— Расскажи мне, лапушка. Иначе скоро будем вдвоем рыдать, потому что я в тупике. И, честно тебе признаюсь, я омерзителен, когда плачу.
Гера засмеялся сквозь слезы и смог выдавить:
— Как будто ты жалеешь.
— М? О чем?
— Что решил со мной жить.
— Чего? — Ким аж замер. — А-а-а! Ты заметил, что я гружусь?
Гера закивал.
— Ох, лапушка… Ты-то здесь ни при чем. То есть… Блин. Посиди немного.
За то время, что Кима не было, Гера успел немного прийти в себя и похлебать воды из оставленного на столике стакана.
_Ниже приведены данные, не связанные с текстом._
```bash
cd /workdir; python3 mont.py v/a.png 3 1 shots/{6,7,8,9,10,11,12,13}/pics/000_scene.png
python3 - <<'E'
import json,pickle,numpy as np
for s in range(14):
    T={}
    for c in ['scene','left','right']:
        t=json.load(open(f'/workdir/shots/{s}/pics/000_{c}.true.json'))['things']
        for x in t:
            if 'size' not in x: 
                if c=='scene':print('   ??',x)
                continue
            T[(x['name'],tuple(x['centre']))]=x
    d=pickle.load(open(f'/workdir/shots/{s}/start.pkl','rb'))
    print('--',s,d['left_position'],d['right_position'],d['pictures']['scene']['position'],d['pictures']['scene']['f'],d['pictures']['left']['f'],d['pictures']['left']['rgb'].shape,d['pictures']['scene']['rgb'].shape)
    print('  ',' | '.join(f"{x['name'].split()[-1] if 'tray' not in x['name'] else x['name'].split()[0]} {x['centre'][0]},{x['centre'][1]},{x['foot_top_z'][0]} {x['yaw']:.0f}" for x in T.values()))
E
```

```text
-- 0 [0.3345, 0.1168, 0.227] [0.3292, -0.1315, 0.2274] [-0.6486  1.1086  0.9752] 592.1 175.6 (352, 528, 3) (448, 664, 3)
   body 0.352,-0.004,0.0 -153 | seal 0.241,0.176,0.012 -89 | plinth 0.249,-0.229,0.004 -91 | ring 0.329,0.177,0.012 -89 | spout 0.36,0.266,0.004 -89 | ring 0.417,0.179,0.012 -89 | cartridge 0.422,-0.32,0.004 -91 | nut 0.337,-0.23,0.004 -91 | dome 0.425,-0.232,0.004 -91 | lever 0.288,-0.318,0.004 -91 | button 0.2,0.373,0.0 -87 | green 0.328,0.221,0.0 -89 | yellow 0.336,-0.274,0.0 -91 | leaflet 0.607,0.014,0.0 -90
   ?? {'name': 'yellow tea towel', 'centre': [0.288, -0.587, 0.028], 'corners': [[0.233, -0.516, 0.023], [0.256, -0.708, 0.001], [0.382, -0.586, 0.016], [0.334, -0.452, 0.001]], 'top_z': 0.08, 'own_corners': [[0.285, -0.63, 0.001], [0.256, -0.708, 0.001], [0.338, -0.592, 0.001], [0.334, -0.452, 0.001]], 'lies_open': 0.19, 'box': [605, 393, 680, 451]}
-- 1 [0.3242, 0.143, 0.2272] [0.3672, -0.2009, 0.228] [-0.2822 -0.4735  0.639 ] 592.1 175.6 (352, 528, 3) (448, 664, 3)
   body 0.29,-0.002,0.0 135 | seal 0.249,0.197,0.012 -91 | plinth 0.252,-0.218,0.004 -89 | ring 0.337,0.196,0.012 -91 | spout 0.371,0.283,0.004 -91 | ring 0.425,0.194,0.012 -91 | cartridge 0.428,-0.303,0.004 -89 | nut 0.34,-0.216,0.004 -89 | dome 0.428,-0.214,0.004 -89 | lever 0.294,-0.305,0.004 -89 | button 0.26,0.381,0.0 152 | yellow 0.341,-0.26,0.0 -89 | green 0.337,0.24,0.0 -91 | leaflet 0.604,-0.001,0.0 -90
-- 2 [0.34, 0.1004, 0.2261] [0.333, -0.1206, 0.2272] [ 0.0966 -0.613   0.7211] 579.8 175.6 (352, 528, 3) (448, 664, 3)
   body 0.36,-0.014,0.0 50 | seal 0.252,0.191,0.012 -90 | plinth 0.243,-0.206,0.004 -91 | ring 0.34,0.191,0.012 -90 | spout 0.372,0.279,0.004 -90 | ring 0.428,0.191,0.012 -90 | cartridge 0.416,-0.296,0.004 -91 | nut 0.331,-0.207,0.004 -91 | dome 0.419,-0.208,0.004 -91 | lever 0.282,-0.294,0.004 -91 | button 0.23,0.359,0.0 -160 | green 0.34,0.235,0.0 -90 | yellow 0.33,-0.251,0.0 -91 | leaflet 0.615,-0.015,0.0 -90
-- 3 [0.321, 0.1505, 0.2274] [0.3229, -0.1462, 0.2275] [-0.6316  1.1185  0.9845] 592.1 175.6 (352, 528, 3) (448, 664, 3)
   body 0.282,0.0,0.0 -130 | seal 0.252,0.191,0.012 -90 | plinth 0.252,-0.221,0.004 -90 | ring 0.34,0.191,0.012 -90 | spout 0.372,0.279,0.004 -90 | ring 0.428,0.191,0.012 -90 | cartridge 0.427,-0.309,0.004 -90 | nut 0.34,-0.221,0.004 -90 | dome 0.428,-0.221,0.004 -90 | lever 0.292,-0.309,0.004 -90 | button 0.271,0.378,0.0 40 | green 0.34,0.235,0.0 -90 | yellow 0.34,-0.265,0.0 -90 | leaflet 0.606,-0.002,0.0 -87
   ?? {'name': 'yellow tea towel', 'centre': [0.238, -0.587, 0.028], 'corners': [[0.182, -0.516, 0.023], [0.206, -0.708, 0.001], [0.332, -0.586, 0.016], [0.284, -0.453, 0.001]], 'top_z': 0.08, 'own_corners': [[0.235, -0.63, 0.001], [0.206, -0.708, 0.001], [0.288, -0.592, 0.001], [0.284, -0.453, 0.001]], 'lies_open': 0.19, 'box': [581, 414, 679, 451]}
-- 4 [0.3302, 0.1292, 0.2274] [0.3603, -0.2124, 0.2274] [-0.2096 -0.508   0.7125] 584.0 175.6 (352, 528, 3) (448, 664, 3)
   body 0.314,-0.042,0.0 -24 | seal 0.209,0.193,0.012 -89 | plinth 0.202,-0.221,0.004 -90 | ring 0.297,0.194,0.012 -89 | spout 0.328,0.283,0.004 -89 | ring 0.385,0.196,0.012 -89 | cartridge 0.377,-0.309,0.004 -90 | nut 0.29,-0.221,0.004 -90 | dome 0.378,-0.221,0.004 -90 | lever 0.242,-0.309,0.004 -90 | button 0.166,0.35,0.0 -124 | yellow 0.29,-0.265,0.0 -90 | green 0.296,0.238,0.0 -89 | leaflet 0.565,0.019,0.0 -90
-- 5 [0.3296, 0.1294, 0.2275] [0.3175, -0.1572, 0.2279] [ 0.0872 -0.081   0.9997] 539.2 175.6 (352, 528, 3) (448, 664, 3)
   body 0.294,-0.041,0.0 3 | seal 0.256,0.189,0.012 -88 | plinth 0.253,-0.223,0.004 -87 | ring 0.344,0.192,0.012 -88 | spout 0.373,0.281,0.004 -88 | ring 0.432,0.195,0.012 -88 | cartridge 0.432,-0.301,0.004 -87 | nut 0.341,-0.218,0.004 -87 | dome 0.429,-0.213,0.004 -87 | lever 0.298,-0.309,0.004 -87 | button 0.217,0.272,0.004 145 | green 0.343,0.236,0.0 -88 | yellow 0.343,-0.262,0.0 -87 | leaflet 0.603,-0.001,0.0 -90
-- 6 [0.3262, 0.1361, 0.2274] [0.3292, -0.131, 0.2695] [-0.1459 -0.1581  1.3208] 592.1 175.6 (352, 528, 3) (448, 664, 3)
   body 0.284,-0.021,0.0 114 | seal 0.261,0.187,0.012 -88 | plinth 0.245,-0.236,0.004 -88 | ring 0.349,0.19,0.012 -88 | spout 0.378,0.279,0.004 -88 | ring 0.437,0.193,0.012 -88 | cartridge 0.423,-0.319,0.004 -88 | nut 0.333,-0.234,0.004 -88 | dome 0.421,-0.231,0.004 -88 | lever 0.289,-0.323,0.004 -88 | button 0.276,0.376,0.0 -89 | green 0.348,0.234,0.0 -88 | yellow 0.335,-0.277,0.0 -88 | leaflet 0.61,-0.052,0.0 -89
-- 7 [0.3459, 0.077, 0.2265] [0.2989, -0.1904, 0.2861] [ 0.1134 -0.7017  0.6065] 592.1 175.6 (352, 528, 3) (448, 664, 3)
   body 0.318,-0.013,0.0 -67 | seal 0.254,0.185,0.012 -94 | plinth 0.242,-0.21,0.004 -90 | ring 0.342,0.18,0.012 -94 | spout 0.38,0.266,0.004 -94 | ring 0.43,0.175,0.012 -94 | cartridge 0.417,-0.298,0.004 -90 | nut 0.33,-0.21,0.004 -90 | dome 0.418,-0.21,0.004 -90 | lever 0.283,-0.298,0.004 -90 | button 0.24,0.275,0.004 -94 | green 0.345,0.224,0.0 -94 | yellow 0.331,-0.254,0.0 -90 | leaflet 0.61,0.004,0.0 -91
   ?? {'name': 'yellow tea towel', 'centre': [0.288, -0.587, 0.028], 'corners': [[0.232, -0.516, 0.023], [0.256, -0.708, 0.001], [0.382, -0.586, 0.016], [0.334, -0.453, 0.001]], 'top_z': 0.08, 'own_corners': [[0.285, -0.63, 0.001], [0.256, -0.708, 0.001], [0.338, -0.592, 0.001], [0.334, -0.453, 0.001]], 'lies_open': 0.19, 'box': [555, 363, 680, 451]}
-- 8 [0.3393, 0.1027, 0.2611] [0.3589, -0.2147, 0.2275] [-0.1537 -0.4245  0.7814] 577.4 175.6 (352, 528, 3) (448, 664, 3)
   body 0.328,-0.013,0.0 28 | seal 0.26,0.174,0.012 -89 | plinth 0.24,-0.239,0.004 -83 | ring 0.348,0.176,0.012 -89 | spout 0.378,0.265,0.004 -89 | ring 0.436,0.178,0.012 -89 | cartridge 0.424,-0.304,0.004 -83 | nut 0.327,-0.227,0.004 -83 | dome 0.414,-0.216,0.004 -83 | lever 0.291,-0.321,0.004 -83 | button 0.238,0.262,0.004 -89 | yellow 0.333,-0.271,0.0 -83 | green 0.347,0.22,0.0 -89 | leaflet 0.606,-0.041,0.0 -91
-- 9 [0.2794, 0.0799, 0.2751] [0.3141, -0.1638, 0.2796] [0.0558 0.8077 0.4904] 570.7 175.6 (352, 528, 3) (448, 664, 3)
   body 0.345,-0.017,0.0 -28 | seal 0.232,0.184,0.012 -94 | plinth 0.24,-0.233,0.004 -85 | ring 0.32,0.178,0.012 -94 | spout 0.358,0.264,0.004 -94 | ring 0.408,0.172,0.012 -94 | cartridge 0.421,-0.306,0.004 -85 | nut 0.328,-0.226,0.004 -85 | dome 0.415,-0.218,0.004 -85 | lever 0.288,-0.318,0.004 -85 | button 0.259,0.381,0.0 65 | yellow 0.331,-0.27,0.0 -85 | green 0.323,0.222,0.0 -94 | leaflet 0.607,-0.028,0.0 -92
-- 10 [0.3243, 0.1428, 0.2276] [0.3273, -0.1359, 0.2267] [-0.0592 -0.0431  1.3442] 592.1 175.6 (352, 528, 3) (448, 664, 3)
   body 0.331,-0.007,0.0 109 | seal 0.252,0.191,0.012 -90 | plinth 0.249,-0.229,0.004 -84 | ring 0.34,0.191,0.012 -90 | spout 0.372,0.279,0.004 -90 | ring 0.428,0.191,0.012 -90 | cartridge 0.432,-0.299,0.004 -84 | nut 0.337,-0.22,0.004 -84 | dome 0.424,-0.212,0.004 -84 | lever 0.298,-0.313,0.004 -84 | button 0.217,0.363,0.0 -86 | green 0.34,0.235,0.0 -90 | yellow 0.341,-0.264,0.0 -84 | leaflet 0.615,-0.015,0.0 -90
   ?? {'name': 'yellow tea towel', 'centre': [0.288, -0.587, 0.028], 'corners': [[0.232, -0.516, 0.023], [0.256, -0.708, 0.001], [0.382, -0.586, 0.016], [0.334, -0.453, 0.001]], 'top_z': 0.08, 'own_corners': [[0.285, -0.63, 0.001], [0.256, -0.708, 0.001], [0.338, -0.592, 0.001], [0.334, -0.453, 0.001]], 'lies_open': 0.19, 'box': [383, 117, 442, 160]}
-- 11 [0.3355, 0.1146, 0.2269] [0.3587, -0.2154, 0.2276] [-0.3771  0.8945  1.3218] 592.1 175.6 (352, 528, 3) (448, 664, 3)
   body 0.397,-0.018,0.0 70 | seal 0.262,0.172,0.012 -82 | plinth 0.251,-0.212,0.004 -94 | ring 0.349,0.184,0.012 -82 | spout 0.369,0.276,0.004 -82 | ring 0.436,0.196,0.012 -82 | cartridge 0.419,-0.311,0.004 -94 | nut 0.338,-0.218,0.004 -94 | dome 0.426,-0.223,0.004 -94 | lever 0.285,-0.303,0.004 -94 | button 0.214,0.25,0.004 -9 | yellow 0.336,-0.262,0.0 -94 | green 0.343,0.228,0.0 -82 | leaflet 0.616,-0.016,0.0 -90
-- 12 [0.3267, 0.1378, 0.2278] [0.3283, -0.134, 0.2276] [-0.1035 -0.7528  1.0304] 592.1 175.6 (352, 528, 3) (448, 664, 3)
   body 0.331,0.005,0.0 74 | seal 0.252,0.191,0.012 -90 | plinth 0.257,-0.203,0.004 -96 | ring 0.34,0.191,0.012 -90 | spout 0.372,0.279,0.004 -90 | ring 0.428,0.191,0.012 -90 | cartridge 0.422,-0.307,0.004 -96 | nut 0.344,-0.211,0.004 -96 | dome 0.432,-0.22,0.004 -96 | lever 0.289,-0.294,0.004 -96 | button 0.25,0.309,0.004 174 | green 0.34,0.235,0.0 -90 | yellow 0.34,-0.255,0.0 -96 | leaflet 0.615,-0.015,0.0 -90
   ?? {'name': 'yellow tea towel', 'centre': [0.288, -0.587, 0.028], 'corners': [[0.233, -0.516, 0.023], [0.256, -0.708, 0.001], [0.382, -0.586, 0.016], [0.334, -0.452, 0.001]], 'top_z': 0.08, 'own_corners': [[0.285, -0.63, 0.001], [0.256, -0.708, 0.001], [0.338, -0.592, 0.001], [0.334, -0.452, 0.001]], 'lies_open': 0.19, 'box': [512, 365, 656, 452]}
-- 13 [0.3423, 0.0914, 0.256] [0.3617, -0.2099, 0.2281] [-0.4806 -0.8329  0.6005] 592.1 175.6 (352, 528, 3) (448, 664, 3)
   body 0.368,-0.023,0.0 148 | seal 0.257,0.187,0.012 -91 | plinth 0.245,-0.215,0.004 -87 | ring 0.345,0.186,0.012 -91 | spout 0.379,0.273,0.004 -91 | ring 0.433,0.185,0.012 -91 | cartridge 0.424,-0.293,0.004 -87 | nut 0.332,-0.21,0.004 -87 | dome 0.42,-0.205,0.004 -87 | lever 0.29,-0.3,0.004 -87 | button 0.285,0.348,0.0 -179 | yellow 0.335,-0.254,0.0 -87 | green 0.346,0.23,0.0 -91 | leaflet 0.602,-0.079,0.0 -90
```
Ким был уверен. И когда вошел в комнату, и когда опустился на колено, и когда протянул красивое кольцо изумленному Гере:
— Я очень тебя люблю и совершенно уверен, что хочу быть рядом с тобой до конца дней. Выходи за меня.
Гера закивал, протянул руку, но Ким вдруг отложил кольцо:
— Прежде чем ты дашь мне ответ, я хочу объяснить, чем грузился. У меня есть… пусть тайна. Одна особенность… Ты недавно спрашивал про… — он скривился, — Пушка.
— Что с ним? — испуганно перебил Гера.
— Нормально с ним все, — проворчал Ким. — Живет и здравствует.
— Я немного не понимаю, — Гера покосился на кольцо.
— Я и есть Пушок, лапушка.
— М-м-м… — Больше на кольцо Гера не смотрел. Как-то вообще не до него стало. — В смысле? — Может, Ким приверженец всякого там фурри? Альберт как-то говорил, что жарко и чешется все…
— В смысле я оборотень.
И прежде чем Гера смог задуматься о том, что нужно искать знакомого психиатра, Ким сменил цвет глаз. Желтые. Яркие. И сразу ясно стало, что не розыгрыш.
— Я могу обернуться? — медленно спросил Ким, не сводя с Геры глаз. — Это не опасно. Я ни за что не причиню тебе вреда.
Гера кивнул. Голова как будто сама упала.
Ким стянул с себя одежду и выломался. Через несколько секунд на его месте стоял Пушок. Он жалобно поскуливал и мотал хвостом. По одной стороне морды — той, которую он ни разу не показывал Гере, — змеился знакомый шрам. Гера сполз с дивана и уселся перед ним на колени. Пушок прижал морду к полу и замолотил хвостом усерднее. В итоге задел столик, и с него рухнул стакан. От громкого звона Пушок вздрогнул и виновато глянул на Геру. И как отпустило.
— Квиты, — улыбнулся Гера и протянул руки.
Пушок ввинтился ему в объятия. Он елозил, тыкался мордой, несмело лизался и все поскуливал.
— Так, значит, правда? — шептал Гера, почесывая и поглаживая. — Оборотень, значит?
И такое облегчение накатило: стали понятны тревоги Кима, нашелся Пушок, о котором Гера очень беспокоился. Гера весело расхохотался.
— Значит, не только крутого альфу я заполучил, но и мажорного песеля?
Пушок вскинулся и обиженно, с подвыванием заворчал. Гера снова расхохотался и принялся его трепать:
— Да-да, прости. Волчище, самый настоящий. Такой сильный, такой… — Гера вовремя проглотил лезущее «хороший мальчик», понимая, что Пушок явно не звериным интеллектом обладает и связь уловит, — вожак.
Пушок оказался очень разговорчивым, на манер хаски. В этот раз он явно был доволен и выказывал одобрение. Гера снова принялся трепать его и тискать, даже куснул за ухо, в ответ получив точно выверенный щелчок зубами около уха. Гера обхватил его шею, улегся, как на большую подушку, и вкрадчиво проговорил:
— Ты торчишь мне банку тушенки, лживая попка, и с сегодняшнего дня я ставлю тебя на счетчик.
Пушок лающе рассмеялся и лизнул Геру в нос.